Algorithms and surprises

The other day, there was a question on StackOverflow that basically boiled down to, "Why is my O(n*n) algorithm running so slow?" What the individual was trying to do was find all of the elements in one array that exist in another array. It didn't take long for someone to post that the person should sort the lists and iterate over them once, but that got me thinking. Would it be faster to do a linear traversal, or would doing a binary search back and forth between the two lists be faster? It seems like it should be, since it's O(log(n)) to find the next term, instead of a potential O(n), but I wanted to make sure. The answer was surprising, to say the least. The O(n*n) algorithm was by far the slowest, but the fastest turned out to be the linear traversal.

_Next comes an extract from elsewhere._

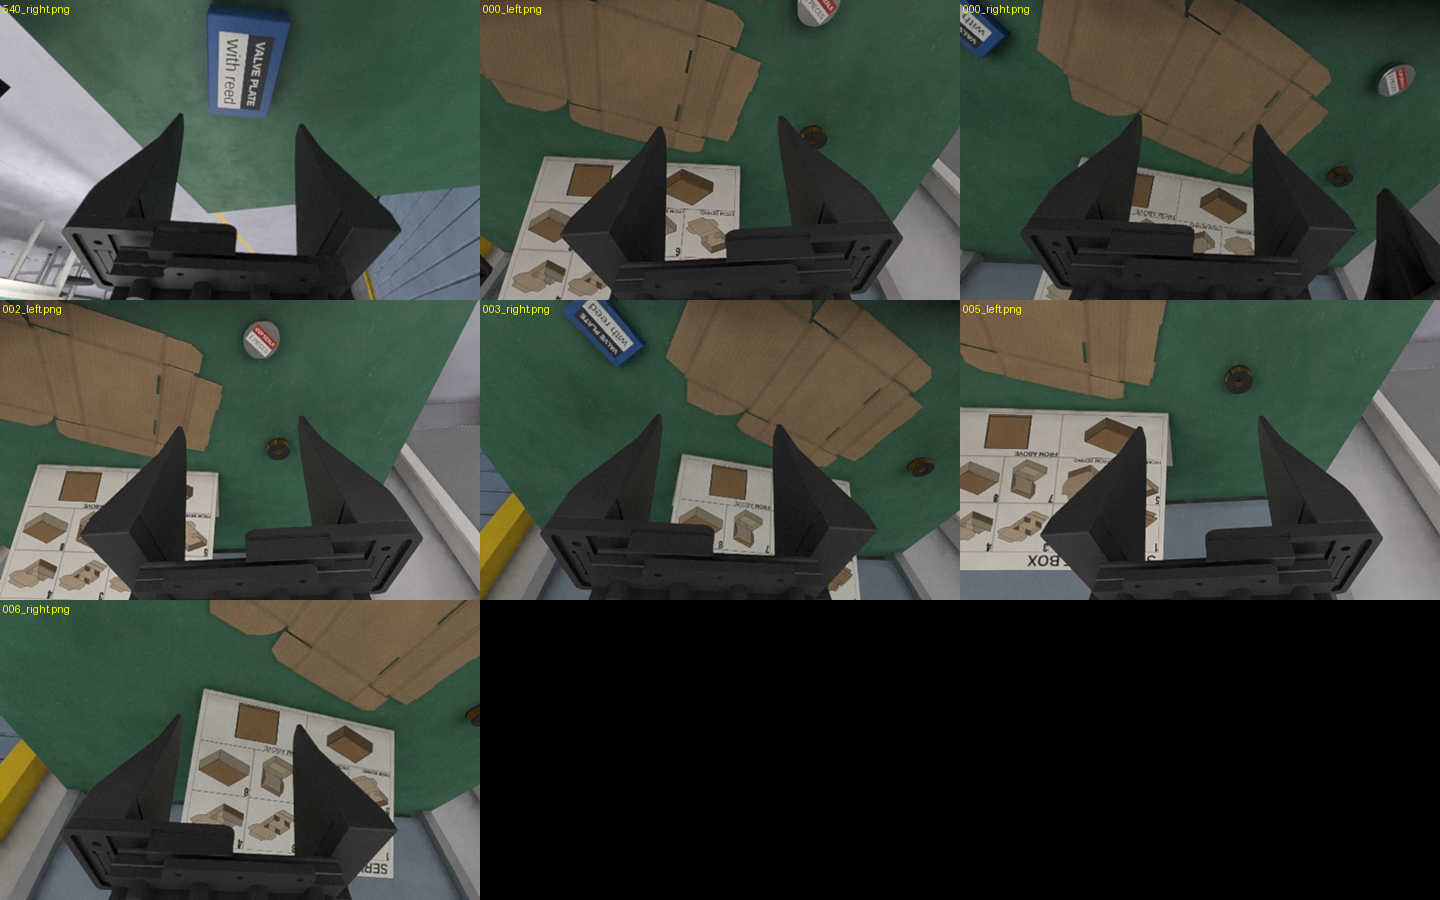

Cumulative times (in ms) for 100 iterations of each of the approaches were (for input arrays of size 1,000, 2,000, 4,000, 8,000, 16,000, 32,000 & 64,000 elements respectively):

O(n*n): [52, 174, 727, 2698, 10648, 42516, 171441]

Linear: [43, 36, 74, 161, 332, 718, 1484]

Binary Search: [28, 41, 87, 182, 385, 825, 1727]

Actually looking at the data (all arrays populated by a call to Random.nextInt) revealed the answer. None of the binary searches were allowing the index for either array to jump by more than 2 or 3 entries at a time, meanwhile the linear approach wasn't examining more than 2 or 3 entries before finding the value (or a higher value to force a switch to the other list). The element being sought being so near the lower-end of the array made the binary search evaluate many more elements than the linear search.

The take-home from this test is that it's important to test your assumptions when it comes to performance. Intuitively, an algorithm with an expected runtime log(n)*log(n) should be much faster than one with an expected runtime of 2n, but actual data distribution may make it not so.